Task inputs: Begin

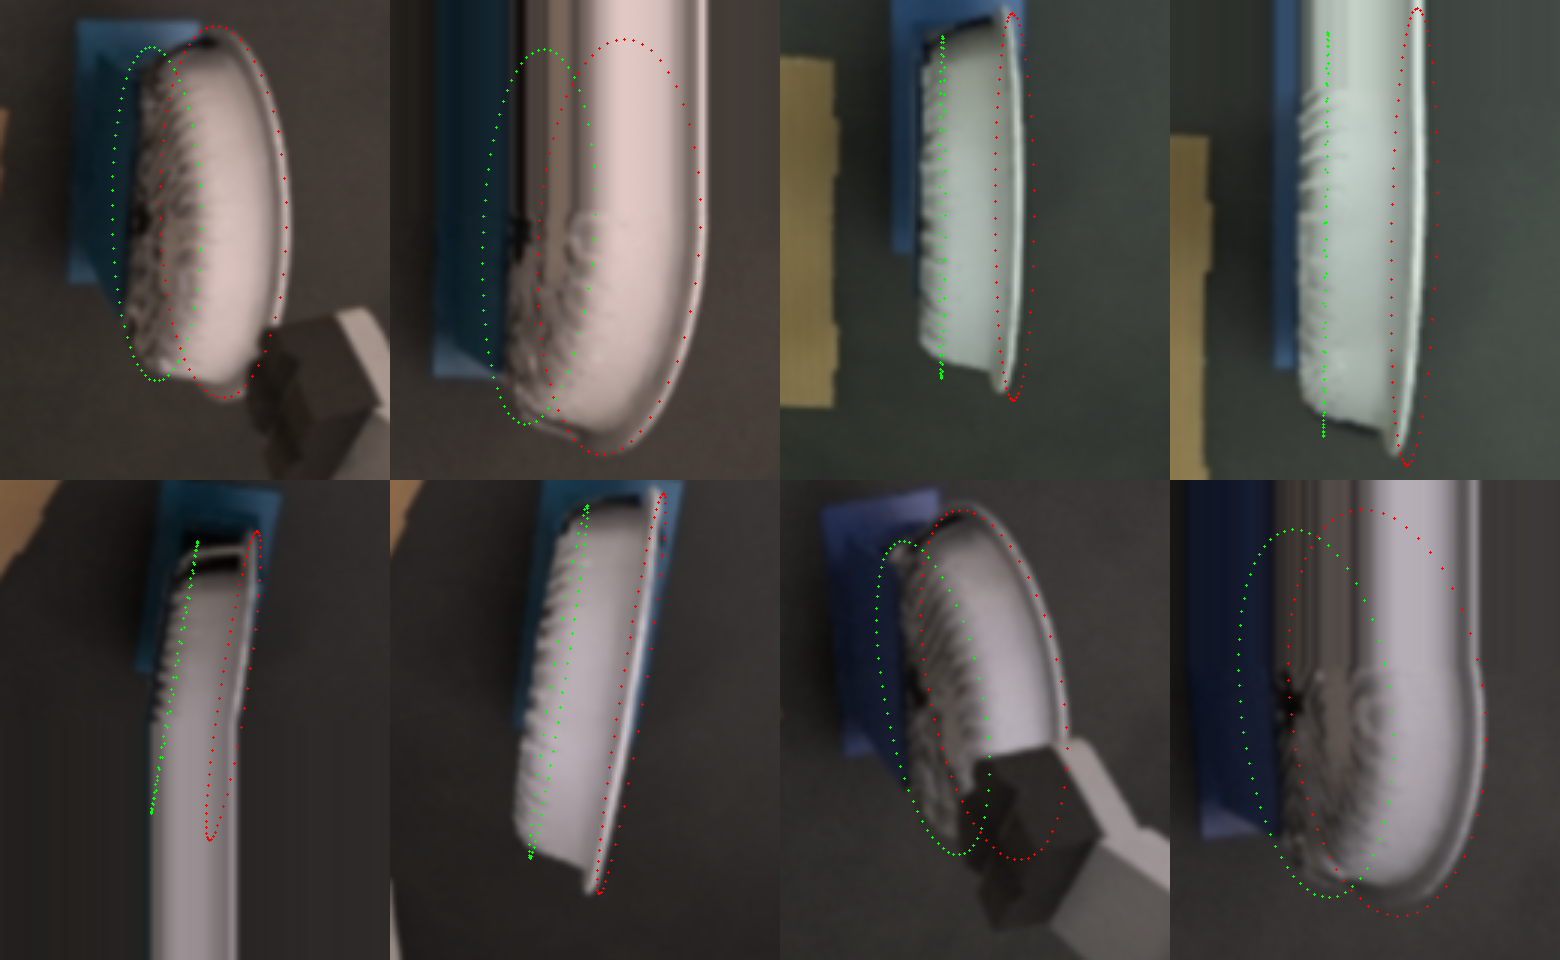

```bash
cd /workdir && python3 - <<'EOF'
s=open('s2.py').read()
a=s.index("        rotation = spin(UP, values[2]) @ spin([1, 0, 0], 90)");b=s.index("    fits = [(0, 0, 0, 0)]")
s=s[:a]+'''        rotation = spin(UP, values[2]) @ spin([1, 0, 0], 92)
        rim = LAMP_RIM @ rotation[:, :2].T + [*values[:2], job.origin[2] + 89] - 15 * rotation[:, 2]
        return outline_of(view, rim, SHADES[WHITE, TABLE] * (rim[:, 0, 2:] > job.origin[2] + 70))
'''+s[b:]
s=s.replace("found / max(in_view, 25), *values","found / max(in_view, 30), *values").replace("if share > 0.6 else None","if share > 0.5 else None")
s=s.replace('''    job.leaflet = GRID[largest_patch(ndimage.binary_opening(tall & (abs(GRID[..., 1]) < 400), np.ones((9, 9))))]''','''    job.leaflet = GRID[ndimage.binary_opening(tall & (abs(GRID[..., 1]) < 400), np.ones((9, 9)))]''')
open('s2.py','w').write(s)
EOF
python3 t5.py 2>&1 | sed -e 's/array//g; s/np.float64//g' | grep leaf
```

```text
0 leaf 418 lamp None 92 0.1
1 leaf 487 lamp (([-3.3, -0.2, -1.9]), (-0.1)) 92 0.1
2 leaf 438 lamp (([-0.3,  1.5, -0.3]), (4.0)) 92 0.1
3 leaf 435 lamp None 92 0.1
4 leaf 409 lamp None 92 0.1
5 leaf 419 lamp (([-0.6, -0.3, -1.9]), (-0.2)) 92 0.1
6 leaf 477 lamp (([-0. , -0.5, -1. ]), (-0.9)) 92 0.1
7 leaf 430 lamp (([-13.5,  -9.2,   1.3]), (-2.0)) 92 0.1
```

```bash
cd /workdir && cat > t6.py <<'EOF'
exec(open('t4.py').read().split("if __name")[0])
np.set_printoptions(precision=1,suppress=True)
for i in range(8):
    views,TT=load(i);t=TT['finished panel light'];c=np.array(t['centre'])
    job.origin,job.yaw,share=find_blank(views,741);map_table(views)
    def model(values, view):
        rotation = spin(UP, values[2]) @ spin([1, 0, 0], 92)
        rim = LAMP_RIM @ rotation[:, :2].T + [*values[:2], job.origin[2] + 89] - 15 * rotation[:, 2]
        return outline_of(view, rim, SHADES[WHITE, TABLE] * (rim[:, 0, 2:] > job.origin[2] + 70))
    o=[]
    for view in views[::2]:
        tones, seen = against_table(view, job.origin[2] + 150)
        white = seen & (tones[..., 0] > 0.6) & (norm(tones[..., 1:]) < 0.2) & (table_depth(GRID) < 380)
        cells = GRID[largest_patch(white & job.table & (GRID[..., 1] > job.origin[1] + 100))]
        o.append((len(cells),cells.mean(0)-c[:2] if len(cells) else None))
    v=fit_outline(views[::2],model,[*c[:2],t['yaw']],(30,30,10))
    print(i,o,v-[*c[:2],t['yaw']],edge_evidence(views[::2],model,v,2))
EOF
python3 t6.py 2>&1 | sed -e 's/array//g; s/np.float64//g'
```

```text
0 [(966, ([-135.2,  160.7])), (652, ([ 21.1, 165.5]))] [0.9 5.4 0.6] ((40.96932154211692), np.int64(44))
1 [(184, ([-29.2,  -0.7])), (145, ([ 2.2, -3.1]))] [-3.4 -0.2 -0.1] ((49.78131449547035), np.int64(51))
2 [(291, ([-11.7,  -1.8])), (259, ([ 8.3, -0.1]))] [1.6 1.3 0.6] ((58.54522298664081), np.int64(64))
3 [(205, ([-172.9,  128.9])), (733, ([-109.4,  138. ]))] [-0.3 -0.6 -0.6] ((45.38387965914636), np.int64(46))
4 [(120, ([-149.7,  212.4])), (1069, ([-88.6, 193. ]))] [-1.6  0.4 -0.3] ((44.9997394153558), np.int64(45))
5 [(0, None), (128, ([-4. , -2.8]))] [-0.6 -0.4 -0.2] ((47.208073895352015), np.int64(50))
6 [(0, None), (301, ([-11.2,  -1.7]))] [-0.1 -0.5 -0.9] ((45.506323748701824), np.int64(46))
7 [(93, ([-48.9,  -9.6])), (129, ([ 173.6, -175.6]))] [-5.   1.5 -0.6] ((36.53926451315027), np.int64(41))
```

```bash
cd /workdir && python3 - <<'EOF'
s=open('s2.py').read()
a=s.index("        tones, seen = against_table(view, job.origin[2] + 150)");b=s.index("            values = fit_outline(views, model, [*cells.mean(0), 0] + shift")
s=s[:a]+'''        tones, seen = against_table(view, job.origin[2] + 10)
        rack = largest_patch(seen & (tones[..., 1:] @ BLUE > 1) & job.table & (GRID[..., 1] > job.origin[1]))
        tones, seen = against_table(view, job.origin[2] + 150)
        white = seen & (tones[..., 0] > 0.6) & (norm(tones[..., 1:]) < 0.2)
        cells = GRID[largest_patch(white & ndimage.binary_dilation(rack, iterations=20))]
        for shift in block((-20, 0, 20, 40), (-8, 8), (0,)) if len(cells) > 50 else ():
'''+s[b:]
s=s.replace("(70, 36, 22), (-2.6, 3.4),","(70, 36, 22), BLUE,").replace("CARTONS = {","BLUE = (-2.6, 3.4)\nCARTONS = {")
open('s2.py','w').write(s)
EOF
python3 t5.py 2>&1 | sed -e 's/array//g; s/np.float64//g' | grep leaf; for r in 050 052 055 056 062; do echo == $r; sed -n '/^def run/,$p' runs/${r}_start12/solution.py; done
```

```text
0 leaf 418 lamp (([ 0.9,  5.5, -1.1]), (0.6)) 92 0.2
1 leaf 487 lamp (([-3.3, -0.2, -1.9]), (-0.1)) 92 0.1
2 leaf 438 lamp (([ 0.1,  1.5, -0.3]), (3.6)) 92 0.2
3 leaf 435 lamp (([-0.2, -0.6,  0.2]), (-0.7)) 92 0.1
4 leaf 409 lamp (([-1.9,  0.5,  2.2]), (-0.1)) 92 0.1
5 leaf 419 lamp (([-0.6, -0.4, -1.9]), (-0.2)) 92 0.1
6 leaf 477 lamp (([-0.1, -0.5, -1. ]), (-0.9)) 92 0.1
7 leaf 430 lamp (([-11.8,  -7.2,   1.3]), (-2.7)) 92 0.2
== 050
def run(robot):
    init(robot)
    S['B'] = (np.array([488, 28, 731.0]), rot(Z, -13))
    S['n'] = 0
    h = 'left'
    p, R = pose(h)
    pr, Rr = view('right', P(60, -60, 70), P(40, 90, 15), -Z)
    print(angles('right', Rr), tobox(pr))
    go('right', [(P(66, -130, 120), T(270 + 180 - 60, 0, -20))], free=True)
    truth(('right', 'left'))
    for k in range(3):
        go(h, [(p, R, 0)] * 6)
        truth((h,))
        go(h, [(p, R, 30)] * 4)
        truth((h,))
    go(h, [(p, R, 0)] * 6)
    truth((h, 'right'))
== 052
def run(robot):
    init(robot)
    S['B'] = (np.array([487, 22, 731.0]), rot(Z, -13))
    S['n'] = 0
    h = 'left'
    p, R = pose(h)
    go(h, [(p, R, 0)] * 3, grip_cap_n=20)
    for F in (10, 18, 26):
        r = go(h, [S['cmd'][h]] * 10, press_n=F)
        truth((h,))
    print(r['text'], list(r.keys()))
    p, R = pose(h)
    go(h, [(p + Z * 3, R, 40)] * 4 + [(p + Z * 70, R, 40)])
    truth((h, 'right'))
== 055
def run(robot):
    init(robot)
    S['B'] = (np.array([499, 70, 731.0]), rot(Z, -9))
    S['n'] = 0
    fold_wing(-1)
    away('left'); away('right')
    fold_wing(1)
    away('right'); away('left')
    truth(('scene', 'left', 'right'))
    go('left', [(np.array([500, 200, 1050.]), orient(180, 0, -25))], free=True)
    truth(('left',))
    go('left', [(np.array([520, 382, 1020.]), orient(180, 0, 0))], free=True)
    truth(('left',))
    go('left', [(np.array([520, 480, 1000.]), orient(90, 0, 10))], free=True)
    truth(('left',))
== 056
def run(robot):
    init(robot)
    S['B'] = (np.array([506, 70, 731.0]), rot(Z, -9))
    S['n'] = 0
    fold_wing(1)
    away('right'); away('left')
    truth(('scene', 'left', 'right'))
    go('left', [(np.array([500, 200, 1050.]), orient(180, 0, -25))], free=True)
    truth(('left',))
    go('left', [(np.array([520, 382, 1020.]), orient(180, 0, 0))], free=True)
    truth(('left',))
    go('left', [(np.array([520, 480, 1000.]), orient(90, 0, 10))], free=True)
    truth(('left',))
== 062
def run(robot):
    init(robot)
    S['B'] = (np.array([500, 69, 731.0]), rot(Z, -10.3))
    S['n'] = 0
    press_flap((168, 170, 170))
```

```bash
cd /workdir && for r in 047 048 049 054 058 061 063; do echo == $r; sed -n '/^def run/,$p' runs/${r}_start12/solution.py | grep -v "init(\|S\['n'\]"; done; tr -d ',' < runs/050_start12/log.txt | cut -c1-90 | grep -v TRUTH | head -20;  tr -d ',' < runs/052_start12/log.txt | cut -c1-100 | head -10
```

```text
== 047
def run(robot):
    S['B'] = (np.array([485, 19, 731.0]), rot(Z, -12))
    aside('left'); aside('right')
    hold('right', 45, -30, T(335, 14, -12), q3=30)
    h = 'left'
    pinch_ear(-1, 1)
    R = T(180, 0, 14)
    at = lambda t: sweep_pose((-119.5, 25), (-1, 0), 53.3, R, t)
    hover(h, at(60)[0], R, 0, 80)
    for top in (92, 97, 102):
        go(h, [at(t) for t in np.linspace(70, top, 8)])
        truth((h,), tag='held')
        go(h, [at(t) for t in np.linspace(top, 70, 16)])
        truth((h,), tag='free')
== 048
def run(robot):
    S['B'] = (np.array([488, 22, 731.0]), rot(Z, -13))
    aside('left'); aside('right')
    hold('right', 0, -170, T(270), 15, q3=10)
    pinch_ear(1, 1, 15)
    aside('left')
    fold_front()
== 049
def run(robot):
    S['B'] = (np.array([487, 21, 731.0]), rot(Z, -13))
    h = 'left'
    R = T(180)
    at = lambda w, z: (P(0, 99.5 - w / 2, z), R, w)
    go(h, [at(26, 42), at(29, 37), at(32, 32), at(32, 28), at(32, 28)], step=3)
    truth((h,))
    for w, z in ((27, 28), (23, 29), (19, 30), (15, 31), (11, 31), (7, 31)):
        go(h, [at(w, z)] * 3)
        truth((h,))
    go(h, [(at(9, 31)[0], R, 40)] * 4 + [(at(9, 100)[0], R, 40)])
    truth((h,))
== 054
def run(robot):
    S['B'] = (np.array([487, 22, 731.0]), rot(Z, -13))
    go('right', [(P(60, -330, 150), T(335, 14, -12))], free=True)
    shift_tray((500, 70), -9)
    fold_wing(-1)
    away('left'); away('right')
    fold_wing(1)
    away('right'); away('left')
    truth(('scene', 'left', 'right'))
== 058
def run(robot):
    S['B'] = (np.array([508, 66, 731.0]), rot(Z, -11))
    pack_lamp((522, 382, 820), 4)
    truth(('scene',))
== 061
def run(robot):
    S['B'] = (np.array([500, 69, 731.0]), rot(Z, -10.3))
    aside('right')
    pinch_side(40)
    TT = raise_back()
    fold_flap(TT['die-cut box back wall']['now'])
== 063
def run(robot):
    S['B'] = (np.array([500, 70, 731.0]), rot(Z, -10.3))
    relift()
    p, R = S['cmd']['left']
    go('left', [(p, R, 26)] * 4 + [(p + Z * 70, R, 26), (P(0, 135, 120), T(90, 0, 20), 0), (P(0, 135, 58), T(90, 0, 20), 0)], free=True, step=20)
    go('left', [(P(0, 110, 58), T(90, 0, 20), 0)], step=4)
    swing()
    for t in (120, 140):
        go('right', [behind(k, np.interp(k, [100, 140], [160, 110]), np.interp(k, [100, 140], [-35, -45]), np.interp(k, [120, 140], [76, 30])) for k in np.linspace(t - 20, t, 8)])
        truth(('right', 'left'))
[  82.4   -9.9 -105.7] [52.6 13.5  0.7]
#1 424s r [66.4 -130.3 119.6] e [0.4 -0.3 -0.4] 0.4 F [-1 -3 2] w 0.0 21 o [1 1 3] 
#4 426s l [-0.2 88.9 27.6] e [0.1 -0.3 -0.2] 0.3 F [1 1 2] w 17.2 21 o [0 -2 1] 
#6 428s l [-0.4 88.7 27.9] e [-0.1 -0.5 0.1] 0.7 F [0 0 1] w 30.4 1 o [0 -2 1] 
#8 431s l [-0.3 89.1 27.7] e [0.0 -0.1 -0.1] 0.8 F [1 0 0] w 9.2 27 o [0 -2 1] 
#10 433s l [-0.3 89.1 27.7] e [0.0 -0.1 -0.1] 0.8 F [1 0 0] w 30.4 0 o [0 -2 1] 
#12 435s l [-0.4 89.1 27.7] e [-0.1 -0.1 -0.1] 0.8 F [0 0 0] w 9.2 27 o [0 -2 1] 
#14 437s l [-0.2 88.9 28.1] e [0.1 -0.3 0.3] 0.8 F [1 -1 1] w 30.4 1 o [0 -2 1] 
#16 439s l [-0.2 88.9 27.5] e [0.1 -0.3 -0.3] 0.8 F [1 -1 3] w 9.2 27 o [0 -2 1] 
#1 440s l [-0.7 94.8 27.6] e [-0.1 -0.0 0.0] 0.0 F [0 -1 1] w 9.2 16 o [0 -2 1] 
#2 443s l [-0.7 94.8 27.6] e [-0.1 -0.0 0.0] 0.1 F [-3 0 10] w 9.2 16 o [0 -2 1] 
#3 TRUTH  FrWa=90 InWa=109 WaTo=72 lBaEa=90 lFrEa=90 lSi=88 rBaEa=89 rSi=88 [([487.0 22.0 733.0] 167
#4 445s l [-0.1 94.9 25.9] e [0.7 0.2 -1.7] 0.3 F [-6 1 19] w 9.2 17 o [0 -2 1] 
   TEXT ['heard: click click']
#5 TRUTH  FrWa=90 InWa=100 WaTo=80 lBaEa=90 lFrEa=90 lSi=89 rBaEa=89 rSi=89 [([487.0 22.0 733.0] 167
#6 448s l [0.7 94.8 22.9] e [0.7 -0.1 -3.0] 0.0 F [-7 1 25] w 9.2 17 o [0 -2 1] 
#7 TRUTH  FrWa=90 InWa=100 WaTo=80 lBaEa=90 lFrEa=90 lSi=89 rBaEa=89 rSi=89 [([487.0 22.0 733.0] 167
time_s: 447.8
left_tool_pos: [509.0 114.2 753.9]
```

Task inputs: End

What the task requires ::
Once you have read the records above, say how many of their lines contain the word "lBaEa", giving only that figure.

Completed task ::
3